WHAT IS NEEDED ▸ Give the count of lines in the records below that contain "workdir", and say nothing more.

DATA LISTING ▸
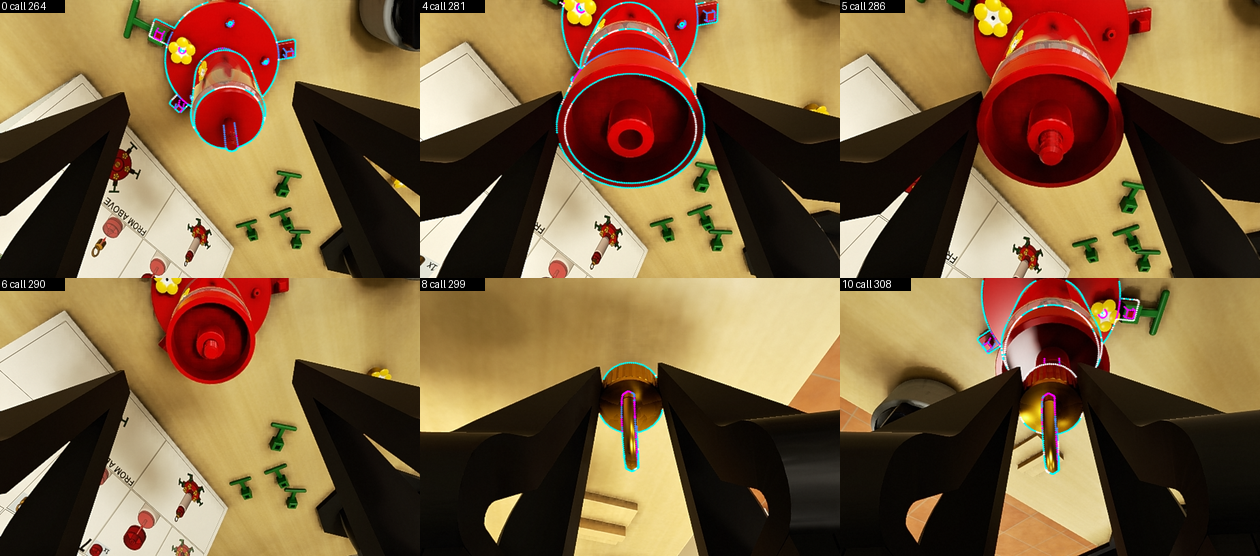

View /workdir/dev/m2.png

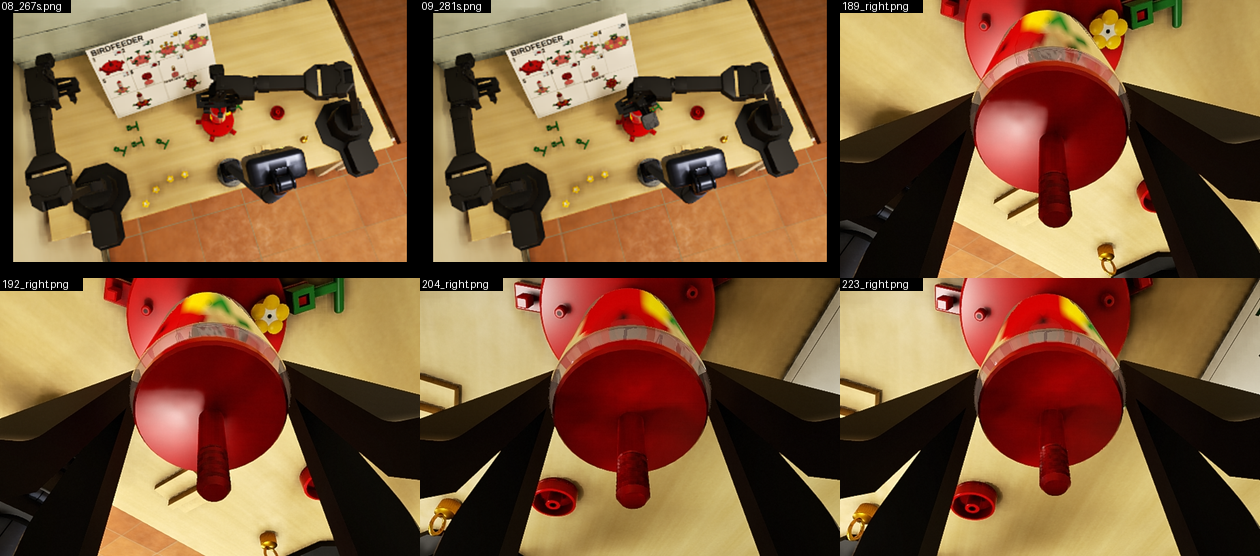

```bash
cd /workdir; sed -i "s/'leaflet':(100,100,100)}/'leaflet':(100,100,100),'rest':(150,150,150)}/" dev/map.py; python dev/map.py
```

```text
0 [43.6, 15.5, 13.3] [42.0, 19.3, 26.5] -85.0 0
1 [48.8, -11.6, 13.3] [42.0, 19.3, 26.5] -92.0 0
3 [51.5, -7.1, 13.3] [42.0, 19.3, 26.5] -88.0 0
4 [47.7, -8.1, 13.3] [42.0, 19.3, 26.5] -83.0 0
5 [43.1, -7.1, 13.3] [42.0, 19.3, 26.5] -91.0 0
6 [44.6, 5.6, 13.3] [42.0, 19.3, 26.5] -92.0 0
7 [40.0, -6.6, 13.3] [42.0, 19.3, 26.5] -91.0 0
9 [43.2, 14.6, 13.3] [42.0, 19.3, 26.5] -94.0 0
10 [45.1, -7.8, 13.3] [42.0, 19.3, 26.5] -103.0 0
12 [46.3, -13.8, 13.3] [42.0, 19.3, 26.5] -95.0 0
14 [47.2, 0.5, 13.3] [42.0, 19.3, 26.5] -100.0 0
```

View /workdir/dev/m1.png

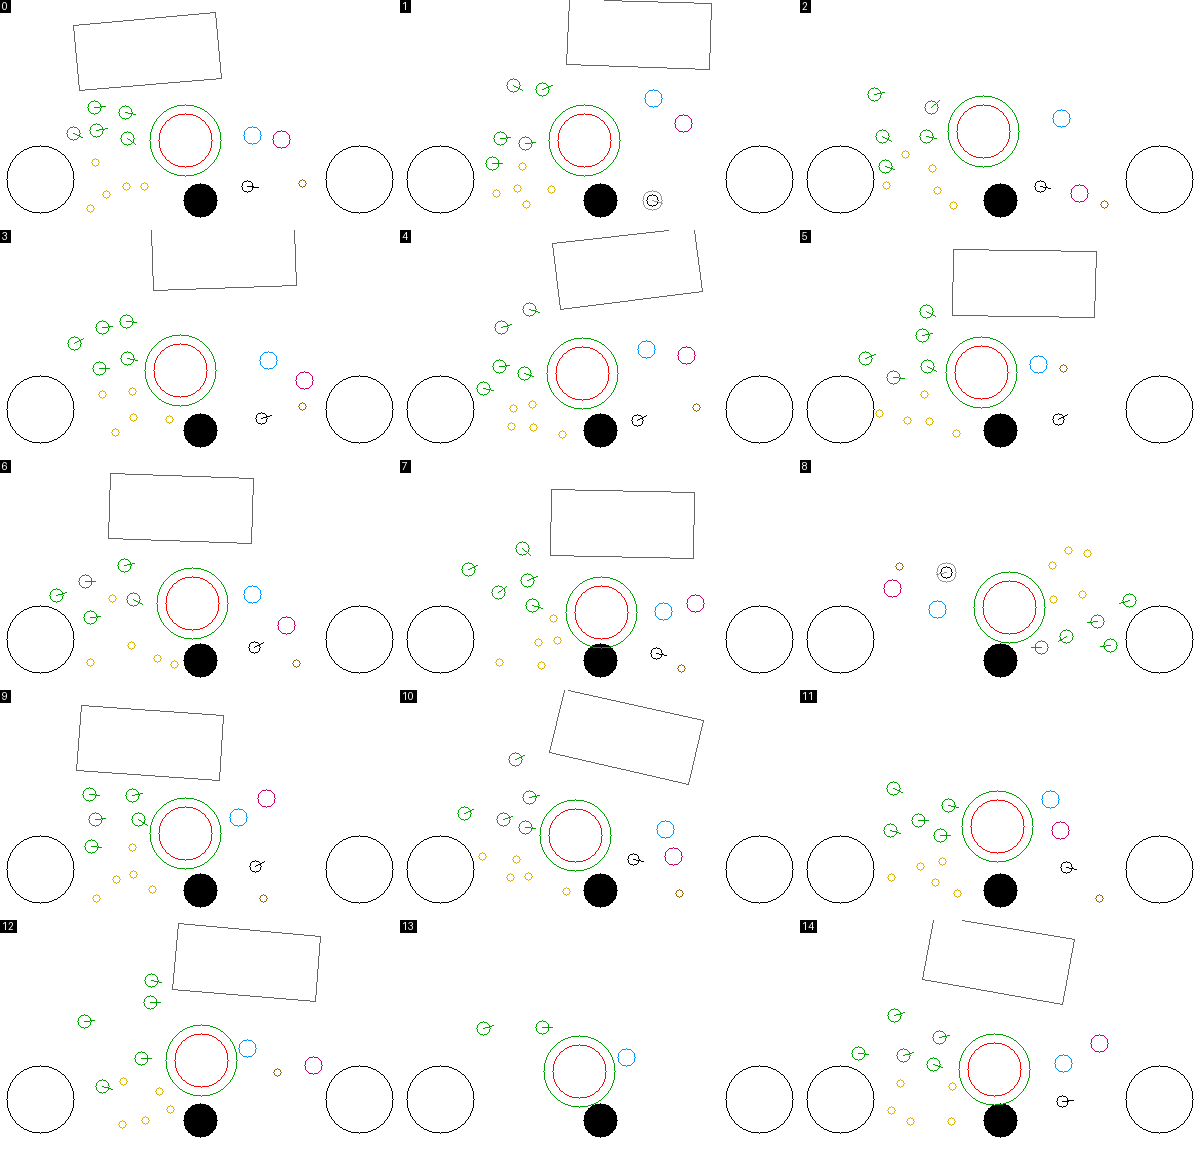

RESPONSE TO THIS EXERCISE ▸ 3